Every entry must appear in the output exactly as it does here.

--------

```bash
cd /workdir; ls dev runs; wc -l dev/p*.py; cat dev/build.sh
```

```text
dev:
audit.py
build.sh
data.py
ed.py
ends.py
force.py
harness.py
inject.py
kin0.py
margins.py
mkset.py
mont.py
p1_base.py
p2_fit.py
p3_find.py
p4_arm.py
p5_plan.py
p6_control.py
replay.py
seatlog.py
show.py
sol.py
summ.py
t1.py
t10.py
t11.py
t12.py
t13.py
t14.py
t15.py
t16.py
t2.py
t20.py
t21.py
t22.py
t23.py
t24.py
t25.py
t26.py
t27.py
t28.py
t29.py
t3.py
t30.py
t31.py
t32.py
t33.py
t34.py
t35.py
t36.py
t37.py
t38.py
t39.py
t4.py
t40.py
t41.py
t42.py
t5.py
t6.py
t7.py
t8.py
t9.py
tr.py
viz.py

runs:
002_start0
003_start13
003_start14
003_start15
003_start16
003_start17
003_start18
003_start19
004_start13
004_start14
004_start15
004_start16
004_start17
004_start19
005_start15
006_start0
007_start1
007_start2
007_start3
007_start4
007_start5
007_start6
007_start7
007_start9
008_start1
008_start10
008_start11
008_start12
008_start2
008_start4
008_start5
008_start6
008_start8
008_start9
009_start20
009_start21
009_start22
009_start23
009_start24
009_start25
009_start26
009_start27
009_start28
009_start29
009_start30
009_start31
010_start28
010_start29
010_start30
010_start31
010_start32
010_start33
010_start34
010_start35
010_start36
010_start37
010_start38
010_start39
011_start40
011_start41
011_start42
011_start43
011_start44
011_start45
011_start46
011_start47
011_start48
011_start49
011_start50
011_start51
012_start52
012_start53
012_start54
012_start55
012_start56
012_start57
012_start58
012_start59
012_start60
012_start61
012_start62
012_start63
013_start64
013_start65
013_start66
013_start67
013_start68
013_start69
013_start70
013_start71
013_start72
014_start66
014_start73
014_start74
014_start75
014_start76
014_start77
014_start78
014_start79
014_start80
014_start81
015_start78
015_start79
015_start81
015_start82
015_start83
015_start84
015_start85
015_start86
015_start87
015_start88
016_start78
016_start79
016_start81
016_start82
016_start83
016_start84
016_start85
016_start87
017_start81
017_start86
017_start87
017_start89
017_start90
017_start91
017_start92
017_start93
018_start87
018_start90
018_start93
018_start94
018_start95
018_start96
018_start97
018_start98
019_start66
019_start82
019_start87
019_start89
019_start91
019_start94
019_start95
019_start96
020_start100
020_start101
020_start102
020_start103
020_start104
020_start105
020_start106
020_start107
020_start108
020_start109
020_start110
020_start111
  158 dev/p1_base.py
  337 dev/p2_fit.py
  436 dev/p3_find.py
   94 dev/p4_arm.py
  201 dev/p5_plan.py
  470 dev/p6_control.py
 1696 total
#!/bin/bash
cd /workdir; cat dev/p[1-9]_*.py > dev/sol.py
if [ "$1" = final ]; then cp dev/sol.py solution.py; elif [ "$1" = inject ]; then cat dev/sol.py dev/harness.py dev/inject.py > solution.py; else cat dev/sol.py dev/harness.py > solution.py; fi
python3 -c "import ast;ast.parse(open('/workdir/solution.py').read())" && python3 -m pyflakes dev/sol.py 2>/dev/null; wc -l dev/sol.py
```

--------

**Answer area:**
```bash
cd /workdir; ls dev runs; wc -l dev/p*.py; cat dev/build.sh
```

```text
dev:
audit.py
build.sh
data.py
ed.py
ends.py
force.py
harness.py
inject.py
kin0.py
margins.py
mkset.py
mont.py
p1_base.py
p2_fit.py
p3_find.py
p4_arm.py
p5_plan.py
p6_control.py
replay.py
seatlog.py
show.py
sol.py
summ.py
t1.py
t10.py
t11.py
t12.py
t13.py
t14.py
t15.py
t16.py
t2.py
t20.py
t21.py
t22.py
t23.py
t24.py
t25.py
t26.py
t27.py
t28.py
t29.py
t3.py
t30.py
t31.py
t32.py
t33.py
t34.py
t35.py
t36.py
t37.py
t38.py
t39.py
t4.py
t40.py
t41.py
t42.py
t5.py
t6.py
t7.py
t8.py
t9.py
tr.py
viz.py

runs:
002_start0
003_start13
003_start14
003_start15
003_start16
003_start17
003_start18
003_start19
004_start13
004_start14
004_start15
004_start16
004_start17
004_start19
005_start15
006_start0
007_start1
007_start2
007_start3
007_start4
007_start5
007_start6
007_start7
007_start9
008_start1
008_start10
008_start11
008_start12
008_start2
008_start4
008_start5
008_start6
008_start8
008_start9
009_start20
009_start21
009_start22
009_start23
009_start24
009_start25
009_start26
009_start27
009_start28
009_start29
009_start30
009_start31
010_start28
010_start29
010_start30
010_start31
010_start32
010_start33
010_start34
010_start35
010_start36
010_start37
010_start38
010_start39
011_start40
011_start41
011_start42
011_start43
011_start44
011_start45
011_start46
011_start47
011_start48
011_start49
011_start50
011_start51
012_start52
012_start53
012_start54
012_start55
012_start56
012_start57
012_start58
012_start59
012_start60
012_start61
012_start62
012_start63
013_start64
013_start65
013_start66
013_start67
013_start68
013_start69
013_start70
013_start71
013_start72
014_start66
014_start73
014_start74
014_start75
014_start76
014_start77
014_start78
014_start79
014_start80
014_start81
015_start78
015_start79
015_start81
015_start82
015_start83
015_start84
015_start85
015_start86
015_start87
015_start88
016_start78
016_start79
016_start81
016_start82
016_start83
016_start84
016_start85
016_start87
017_start81
017_start86
017_start87
017_start89
017_start90
017_start91
017_start92
017_start93
018_start87
018_start90
018_start93
018_start94
018_start95
018_start96
018_start97
018_start98
019_start66
019_start82
019_start87
019_start89
019_start91
019_start94
019_start95
019_start96
020_start100
020_start101
020_start102
020_start103
020_start104
020_start105
020_start106
020_start107
020_start108
020_start109
020_start110
020_start111
  158 dev/p1_base.py
  337 dev/p2_fit.py
  436 dev/p3_find.py
   94 dev/p4_arm.py
  201 dev/p5_plan.py
  470 dev/p6_control.py
 1696 total
#!/bin/bash
cd /workdir; cat dev/p[1-9]_*.py > dev/sol.py
if [ "$1" = final ]; then cp dev/sol.py solution.py; elif [ "$1" = inject ]; then cat dev/sol.py dev/harness.py dev/inject.py > solution.py; else cat dev/sol.py dev/harness.py > solution.py; fi
python3 -c "import ast;ast.parse(open('/workdir/solution.py').read())" && python3 -m pyflakes dev/sol.py 2>/dev/null; wc -l dev/sol.py
```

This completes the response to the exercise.